Biochemical mechanism of pollen abortion and other alterations in cytoplasmic male-sterile wheat

H. FUKASAWA

Biological Institute, Faculty of Science, Kobe University, Japan

In the male - sterile strain, already described, plants with 14 bivalents from Triticum durum and one extra - chromosome from ovata genome (abbreviation, 14II + 1I - plant) produce good pollen grains, showing nearly normal pollen - fertility, like that of normal fertile durum plants. Accordingly, all 14 - or 15- chromosome pollen grains are functional, irrespective of the presence or absence of an extra - chromosome. Therefore, it may be said that the extra - chromosome exerts its effect only in the sporophyte - not in the male - gametophyte.
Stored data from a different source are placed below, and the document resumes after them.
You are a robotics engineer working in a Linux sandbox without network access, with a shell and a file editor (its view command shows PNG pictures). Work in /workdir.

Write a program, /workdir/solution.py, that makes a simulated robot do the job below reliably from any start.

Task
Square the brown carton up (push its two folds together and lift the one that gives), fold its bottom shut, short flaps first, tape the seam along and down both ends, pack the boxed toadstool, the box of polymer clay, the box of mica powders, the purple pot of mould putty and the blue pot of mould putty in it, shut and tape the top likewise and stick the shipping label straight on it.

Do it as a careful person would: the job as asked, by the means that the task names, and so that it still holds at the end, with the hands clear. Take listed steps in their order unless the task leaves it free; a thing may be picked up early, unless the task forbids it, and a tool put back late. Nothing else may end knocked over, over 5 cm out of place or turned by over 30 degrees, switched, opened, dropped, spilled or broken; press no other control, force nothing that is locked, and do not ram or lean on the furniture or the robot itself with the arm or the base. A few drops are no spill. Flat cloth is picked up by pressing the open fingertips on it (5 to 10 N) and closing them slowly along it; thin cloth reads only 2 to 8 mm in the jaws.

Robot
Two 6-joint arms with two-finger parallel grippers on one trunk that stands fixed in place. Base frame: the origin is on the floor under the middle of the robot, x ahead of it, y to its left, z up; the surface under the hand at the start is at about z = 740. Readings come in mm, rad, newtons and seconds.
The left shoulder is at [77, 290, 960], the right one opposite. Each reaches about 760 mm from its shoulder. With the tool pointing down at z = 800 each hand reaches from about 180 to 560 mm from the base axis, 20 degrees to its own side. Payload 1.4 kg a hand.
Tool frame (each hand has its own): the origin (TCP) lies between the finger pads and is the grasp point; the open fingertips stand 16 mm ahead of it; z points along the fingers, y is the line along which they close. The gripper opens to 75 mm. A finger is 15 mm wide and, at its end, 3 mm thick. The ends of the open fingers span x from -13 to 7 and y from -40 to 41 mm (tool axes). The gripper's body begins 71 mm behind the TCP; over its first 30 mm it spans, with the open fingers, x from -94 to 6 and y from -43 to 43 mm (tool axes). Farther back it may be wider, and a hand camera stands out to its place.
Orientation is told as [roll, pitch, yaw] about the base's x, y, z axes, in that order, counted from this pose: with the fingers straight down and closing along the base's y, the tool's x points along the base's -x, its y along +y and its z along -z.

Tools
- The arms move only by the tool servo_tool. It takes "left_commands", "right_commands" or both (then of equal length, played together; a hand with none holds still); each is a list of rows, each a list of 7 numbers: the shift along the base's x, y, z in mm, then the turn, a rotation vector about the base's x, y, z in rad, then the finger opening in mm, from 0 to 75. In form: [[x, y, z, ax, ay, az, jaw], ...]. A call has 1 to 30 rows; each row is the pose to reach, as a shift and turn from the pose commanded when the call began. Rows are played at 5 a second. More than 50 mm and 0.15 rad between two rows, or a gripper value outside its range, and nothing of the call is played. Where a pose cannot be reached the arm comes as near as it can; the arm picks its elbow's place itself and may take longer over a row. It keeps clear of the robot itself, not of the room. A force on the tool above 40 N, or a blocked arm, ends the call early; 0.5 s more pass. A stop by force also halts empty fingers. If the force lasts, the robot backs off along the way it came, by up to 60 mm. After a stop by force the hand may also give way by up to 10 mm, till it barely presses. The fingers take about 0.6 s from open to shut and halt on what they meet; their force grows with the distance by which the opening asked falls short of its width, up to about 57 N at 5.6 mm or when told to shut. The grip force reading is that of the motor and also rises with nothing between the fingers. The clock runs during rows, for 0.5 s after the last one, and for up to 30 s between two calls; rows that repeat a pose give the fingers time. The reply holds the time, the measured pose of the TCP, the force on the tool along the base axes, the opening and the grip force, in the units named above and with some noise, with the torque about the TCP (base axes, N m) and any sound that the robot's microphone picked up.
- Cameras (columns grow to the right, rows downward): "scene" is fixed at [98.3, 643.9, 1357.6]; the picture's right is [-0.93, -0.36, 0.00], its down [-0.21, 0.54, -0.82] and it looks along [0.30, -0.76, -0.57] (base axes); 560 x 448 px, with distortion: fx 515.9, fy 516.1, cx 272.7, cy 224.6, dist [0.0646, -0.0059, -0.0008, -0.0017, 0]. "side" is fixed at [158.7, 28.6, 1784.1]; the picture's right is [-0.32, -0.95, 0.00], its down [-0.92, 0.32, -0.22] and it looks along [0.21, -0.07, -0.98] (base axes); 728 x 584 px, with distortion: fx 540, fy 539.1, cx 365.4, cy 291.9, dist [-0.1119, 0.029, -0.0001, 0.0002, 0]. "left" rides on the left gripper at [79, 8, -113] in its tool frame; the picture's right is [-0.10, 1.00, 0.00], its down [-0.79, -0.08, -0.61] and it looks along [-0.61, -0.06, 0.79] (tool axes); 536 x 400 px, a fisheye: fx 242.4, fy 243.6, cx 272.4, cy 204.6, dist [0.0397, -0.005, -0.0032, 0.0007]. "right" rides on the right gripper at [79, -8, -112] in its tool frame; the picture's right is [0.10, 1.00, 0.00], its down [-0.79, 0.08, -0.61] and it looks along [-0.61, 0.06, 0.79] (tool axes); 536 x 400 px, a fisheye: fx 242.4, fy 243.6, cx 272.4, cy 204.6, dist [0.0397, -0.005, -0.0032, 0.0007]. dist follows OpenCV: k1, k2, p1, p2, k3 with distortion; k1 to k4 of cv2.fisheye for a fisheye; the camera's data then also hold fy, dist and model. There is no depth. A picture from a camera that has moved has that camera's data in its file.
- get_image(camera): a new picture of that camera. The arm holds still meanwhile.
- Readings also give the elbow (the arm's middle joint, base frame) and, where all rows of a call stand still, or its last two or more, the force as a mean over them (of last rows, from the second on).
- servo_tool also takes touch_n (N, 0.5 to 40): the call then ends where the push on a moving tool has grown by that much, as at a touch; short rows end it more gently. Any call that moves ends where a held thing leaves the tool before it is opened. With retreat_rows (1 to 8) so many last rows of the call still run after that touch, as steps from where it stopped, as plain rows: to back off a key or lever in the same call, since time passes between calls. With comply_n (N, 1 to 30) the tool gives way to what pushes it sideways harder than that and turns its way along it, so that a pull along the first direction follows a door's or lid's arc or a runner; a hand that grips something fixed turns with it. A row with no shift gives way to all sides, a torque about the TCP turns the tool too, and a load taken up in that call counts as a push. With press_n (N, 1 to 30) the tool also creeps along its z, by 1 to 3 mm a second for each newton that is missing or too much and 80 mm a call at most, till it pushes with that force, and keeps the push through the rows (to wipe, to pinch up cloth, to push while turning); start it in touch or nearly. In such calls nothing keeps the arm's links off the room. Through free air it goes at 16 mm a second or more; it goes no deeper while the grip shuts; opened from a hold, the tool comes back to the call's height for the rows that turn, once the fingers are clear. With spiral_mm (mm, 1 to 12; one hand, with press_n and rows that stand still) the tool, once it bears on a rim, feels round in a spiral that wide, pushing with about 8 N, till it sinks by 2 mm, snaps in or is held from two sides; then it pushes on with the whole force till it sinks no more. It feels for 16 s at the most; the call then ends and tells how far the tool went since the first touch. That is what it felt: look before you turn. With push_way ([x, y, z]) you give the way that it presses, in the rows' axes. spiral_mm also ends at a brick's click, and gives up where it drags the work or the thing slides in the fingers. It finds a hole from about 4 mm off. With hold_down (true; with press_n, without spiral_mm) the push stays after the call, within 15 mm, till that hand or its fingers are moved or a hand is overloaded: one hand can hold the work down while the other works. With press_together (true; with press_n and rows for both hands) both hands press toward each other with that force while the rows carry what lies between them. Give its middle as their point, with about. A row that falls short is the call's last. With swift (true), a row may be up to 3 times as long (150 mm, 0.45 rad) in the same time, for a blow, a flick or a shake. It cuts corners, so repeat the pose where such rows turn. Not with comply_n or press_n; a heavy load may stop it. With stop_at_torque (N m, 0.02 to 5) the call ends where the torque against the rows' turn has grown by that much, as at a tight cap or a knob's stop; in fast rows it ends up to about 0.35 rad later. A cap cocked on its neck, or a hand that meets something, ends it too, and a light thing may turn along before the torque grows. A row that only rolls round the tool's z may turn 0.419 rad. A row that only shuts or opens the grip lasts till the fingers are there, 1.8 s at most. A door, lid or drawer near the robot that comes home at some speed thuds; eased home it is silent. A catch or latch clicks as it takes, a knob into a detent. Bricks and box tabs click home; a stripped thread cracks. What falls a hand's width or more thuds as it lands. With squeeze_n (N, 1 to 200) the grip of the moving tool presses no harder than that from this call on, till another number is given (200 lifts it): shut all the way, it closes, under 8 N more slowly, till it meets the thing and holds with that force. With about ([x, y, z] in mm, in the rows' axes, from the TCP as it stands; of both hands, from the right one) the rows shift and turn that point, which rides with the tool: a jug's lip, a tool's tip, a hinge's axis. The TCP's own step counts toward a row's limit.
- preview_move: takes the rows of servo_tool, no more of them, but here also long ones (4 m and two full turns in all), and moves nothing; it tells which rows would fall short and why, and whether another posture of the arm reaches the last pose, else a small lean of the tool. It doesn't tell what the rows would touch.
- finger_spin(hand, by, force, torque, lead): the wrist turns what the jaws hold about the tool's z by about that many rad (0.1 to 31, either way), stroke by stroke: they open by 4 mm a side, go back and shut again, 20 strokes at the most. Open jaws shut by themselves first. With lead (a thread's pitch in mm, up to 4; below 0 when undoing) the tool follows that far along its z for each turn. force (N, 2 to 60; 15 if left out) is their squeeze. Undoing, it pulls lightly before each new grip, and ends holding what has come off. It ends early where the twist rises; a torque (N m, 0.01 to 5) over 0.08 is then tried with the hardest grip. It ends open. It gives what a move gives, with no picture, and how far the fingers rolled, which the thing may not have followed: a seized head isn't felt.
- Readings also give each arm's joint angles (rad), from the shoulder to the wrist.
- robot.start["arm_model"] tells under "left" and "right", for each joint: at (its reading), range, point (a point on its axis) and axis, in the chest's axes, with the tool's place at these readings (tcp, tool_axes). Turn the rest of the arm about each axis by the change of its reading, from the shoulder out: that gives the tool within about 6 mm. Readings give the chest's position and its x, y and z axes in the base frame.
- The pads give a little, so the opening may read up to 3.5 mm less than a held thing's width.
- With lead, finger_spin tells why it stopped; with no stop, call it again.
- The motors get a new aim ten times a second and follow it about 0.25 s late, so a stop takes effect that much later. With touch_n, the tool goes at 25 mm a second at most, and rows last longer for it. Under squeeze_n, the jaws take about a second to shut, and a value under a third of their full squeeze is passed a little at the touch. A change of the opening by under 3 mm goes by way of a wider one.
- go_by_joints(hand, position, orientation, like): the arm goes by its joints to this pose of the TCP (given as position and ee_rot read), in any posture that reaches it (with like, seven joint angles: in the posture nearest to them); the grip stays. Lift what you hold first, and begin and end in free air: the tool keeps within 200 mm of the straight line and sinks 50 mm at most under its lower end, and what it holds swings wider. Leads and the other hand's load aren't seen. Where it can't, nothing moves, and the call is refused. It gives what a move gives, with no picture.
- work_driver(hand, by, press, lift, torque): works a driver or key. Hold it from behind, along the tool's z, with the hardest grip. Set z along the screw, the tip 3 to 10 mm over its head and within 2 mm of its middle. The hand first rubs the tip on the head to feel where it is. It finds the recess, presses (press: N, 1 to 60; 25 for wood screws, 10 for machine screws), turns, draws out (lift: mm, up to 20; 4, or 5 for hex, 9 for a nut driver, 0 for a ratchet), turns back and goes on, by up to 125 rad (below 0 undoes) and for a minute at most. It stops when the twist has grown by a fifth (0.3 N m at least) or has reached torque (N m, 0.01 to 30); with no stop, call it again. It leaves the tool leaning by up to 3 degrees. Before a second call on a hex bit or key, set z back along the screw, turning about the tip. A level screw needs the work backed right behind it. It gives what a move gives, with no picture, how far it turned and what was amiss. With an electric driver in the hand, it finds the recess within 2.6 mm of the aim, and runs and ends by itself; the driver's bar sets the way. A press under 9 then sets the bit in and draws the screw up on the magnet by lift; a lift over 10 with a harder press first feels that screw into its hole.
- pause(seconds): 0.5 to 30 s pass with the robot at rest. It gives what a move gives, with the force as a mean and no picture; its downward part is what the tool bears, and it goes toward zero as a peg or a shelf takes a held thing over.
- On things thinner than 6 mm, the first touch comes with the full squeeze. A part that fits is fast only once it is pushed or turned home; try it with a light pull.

Further, male - sterile durum plants grown in a glass - house in winter give much smaller anthers than in the field in a normal season. From these findings, it is considered that the cytoplasmic effect on pollen degeneration exists also in the sporophyte including the tapetum, in the first place, --- not in the gametophyte, although GABELMAN (1949) described in his study of cytoplasmic partial male - sterility in maize that a cytoplasmic particle exerts its effect only in the developing gametophyte. Thus, it is assumed in male - sterile wheat that some nutritive substances of microspores fail to be produced in the vegetative tissue or that no transmission from the tapetum to microspores takes place in the anthers (FUKASAWA 1959).